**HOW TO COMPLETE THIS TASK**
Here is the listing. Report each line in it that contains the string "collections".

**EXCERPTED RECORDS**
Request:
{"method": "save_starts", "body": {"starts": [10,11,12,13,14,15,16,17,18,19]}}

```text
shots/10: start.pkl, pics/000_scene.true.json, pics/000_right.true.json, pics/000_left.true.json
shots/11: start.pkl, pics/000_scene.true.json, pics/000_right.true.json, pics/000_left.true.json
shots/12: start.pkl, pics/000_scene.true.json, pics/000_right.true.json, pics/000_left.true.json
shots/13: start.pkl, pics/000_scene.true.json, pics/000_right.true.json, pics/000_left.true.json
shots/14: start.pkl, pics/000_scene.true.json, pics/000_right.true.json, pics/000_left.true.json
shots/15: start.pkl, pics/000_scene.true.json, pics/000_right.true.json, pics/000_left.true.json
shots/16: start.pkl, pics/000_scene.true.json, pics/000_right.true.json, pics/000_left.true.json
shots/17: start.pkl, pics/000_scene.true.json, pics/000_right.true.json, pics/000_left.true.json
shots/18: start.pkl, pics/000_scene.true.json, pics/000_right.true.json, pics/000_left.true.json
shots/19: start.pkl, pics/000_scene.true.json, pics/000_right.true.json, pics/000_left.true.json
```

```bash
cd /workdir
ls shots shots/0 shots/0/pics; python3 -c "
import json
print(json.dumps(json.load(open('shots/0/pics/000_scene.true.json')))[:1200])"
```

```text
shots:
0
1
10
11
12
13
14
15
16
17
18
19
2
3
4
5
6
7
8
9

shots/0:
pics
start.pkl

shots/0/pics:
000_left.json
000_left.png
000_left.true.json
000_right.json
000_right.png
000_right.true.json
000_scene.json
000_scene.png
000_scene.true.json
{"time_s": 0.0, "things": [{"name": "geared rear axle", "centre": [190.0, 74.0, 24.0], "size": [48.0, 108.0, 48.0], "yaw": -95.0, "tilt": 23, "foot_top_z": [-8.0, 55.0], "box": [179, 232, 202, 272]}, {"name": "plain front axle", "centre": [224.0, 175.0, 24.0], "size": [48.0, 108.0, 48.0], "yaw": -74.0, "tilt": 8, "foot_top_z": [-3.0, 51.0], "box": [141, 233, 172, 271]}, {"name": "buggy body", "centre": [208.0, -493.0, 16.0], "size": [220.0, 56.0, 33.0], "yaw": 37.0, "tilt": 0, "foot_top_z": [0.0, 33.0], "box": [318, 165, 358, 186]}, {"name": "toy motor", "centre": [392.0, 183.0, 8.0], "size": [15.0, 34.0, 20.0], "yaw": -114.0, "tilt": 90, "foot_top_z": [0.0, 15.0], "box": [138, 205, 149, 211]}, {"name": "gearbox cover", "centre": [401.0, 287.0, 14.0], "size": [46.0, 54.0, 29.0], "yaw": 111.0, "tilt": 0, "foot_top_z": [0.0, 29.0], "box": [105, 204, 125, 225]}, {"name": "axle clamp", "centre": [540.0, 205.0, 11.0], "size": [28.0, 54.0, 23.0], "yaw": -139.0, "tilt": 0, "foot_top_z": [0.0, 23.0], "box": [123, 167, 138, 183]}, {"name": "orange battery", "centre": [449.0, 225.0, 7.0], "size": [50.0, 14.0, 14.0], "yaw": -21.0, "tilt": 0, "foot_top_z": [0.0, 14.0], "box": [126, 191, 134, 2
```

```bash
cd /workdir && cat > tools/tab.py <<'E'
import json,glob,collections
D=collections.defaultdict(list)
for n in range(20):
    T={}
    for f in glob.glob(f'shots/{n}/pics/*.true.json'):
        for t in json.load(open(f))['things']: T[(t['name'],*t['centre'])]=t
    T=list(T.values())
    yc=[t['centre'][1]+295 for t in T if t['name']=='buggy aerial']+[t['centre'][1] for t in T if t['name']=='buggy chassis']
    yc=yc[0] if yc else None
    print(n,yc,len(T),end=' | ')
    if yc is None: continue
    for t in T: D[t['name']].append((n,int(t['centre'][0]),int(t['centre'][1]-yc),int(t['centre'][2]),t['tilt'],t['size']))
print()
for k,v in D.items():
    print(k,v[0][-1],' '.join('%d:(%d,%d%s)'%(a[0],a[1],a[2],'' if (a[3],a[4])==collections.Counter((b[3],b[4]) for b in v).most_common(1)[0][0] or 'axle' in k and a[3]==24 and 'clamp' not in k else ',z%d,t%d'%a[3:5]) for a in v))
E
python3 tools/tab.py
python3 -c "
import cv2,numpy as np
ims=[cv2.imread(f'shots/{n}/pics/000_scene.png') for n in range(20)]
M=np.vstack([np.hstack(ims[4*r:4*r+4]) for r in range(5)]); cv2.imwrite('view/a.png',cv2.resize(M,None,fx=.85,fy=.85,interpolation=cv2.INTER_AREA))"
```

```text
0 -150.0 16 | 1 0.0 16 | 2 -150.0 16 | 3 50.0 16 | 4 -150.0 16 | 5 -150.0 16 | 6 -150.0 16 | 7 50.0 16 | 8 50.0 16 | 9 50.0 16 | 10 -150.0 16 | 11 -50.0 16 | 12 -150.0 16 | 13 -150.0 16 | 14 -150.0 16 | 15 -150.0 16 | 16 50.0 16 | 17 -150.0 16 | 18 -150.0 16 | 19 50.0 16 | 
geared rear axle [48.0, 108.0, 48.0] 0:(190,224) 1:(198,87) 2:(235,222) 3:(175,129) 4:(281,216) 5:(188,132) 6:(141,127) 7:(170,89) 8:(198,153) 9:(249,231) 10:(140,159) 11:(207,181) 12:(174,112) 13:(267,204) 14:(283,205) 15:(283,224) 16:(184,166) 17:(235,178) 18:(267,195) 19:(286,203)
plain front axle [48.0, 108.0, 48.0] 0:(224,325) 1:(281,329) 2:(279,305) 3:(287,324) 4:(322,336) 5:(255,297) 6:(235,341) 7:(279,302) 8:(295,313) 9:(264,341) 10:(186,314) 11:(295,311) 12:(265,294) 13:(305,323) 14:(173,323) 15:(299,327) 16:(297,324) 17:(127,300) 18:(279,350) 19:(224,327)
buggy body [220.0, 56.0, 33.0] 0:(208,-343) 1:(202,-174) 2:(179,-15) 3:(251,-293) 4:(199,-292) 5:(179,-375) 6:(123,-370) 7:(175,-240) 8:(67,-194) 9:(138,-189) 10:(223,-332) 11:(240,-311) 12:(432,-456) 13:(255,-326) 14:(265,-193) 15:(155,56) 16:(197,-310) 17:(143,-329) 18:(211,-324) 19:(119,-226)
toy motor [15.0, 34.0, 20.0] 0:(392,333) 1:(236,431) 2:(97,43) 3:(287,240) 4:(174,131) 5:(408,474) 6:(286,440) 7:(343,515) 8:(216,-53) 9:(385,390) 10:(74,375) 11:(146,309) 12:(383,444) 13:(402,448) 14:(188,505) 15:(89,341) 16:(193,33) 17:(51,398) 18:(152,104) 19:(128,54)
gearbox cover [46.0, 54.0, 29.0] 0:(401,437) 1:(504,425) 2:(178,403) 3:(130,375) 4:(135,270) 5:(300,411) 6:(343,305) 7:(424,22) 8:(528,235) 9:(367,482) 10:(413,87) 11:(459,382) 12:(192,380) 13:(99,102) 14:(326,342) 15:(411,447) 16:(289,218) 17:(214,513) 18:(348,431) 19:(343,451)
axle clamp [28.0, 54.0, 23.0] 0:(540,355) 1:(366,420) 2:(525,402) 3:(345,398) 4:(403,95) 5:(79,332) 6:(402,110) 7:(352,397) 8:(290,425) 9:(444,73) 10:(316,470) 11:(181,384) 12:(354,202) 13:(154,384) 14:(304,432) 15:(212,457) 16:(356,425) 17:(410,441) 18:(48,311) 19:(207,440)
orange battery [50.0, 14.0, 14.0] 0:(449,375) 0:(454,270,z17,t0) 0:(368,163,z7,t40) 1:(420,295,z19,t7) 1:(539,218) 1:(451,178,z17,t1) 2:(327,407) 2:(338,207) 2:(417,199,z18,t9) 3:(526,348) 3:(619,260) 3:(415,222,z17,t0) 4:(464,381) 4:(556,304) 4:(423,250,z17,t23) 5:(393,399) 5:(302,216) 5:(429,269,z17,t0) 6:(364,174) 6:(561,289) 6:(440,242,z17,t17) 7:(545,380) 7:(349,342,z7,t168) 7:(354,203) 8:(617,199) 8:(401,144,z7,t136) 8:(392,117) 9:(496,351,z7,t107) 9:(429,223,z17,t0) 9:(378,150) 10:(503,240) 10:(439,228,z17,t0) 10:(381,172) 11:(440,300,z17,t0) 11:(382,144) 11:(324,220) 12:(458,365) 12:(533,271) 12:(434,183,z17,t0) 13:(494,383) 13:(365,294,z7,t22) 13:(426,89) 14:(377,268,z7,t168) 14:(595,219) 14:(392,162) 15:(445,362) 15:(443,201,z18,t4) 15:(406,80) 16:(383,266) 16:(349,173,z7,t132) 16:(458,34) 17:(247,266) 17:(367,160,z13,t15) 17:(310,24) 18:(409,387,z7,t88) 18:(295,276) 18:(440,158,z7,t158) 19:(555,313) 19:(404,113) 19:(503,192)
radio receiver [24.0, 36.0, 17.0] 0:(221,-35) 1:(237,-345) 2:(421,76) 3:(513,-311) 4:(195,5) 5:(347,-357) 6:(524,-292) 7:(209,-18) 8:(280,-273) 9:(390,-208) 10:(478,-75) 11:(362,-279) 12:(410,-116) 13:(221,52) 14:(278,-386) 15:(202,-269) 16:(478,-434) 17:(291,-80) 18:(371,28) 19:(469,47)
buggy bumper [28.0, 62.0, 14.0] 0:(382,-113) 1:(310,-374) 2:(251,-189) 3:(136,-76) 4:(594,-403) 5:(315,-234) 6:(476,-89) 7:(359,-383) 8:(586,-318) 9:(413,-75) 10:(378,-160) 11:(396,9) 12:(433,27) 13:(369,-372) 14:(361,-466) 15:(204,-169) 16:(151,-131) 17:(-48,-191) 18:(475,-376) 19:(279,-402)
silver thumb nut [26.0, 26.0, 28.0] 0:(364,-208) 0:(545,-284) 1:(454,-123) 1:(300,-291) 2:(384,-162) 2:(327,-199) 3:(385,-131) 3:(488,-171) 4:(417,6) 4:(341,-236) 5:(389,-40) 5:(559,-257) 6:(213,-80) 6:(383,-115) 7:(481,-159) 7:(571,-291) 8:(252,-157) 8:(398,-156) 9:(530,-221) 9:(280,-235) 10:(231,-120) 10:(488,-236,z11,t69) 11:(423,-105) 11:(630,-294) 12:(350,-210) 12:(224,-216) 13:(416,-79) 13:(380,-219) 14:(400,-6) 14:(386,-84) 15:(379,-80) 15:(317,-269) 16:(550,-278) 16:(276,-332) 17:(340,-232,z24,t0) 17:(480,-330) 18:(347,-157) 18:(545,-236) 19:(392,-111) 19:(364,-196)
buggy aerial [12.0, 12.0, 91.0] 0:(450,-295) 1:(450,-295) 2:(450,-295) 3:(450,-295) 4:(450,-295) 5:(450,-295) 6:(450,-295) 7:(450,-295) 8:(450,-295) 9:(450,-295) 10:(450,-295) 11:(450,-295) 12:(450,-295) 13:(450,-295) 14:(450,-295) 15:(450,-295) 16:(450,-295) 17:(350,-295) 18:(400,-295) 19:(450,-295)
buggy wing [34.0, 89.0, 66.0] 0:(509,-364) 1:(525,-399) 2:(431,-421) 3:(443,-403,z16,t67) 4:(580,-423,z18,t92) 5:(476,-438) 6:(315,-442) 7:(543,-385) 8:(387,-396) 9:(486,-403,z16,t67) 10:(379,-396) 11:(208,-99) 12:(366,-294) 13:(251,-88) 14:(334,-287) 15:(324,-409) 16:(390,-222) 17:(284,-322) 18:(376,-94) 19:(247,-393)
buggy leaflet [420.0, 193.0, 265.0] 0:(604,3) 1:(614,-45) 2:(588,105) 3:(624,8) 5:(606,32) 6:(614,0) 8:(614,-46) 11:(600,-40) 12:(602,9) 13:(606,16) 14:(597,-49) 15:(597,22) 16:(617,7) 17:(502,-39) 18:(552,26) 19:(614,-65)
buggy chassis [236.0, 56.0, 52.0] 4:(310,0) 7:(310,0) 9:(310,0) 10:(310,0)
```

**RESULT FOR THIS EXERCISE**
import json,glob,collections
D=collections.defaultdict(list)
    print(k,v[0][-1],' '.join('%d:(%d,%d%s)'%(a[0],a[1],a[2],'' if (a[3],a[4])==collections.Counter((b[3],b[4]) for b in v).most_common(1)[0][0] or 'axle' in k and a[3]==24 and 'clamp' not in k else ',z%d,t%d'%a[3:5]) for a in v))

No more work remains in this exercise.